Please make the decision. Love Sylvia x
 

a_daughter

Registered User
Jan 30, 2007
18
0
South Buckinghamshire
Daisy, I do feel for you. Don't worry about the inlaws. In any case, couldn't they be doing a bit so that you can get away for a day at a time or something?

With regard to assessments/sectioning. Don't be afraid of that. When I told mum's social worker that we couldn't cope any longer, she said "oh, I suppose we could have her sectioned", as if to frighten me. It didn't and when I said "okay then", nothing else was said.

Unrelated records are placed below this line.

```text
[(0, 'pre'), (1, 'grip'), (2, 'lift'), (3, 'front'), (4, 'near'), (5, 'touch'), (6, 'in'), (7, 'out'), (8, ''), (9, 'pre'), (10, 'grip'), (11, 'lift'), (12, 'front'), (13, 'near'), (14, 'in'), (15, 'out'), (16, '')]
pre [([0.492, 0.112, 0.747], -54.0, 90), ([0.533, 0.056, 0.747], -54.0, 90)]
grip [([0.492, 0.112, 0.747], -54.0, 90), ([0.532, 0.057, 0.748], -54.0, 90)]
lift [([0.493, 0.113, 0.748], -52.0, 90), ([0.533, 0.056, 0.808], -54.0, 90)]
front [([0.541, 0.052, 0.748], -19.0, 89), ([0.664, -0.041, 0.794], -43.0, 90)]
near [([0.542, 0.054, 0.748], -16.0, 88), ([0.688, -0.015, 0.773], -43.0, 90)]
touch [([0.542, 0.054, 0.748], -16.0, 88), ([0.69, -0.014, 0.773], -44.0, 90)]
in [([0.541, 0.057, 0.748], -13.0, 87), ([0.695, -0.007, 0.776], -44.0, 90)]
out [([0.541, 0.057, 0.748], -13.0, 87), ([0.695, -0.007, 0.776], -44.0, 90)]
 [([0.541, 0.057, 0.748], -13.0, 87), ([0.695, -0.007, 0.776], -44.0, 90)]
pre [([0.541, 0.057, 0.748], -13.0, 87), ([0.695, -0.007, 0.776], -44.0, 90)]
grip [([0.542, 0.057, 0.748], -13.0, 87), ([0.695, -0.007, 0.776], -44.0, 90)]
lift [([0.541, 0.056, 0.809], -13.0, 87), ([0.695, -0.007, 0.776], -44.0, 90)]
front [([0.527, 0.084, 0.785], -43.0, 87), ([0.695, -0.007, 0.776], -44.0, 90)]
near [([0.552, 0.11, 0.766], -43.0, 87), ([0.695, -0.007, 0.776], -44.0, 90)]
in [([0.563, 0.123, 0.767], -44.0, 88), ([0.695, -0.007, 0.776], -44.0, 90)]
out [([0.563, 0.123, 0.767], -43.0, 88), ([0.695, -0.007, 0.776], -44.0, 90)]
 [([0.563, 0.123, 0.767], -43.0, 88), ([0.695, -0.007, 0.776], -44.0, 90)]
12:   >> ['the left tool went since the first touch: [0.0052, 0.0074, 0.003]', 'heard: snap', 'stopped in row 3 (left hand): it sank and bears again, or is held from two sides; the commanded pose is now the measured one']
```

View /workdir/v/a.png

Perhaps you feel there is a stigma to sectioning. There isn't, that's just the way things work so that people get the attention they need.
 

daughter

Registered User
Mar 16, 2005
824
0
Dear Daisy,

You have been coping for a long time now and the situation with your in-laws makes it even harder for you. Your husband's aggression must be taking a huge toll on you - the threats, and trying to anticipate them, trying to avoid doing things to trigger them - it's all to no avail because there is usually no ryhme nor reason to when they happen. If it were just that, the situation would be hard enough, but all the other behaviours too are just impossible to try and continue with it on your own. I am not saying these things to frighten or bully you, but I watched my Mum going through this - Dad was only like it with her too and it took her so long to give in. I so admired her for her loyalty, yet I feared for her safety and health. I do hope you will ask for, and receive some help very soon.

Best wishes,

Hazel.
 

suem

Registered User
Jul 1, 2005
61
0
Worcestershire
I have a similar sernario...not with aggression but with hallucinations that are centred around me. Although my husband see's people in the house, he persecutes and stares at me as I am fraternising with some man he believes that I am sitting with on the settee. He follows me around asking why I'm touching this man etc. It has made my life an utter misery, no matter how much you try to ignore it. The trouble is as this is all centred around me, most other people do not see the problem as he presents well in most situations.
He is on emergency respite at the moment with the view to full time care as I'm at the end of my tether. A decision that I have found hard to make. Made harder by my stepsons who think I should look after him come what may. Inspite of the fact that they have done little to help in the last 14 years.
I thought the respite would help but if anything I'm more stressed. I do find it odd without him in the house, hardly been apart for 25 years. He keeps phoning me which has made it harder.
As full time care seemed inevitable I have made the decision to return to work as I am unable to support myself when he go's into care. This also was a hard decision having been at home over 4 years and being over 50 jobs are not that easy to get. But I have managed to get the job I wanted, however as he is on respite I'm waiting for SS to turn this into an assessment as at the moment he is due to come out 2 days before I start work...so I'm seriously stressed wondering what is going to happen as there is no way I can have him at home.
Unfortunately my excellent social worker has been off sick and I'm hoping she is back tomorrow as the others seem unable to deal with the case and keep saying don't worry...but I am..I have just over a week before I start work and no one seems to be listening to me at the moment.
I feel this nightmare will never end.
 

Skye

Registered User
Aug 29, 2006
17,000
0
SW Scotland
Hello Daisy

Lots of good advice, and I haven't anything to add. Just want to add my plea to look after yourself. Never mind the in-laws, you've done all you can, and you deserve a break.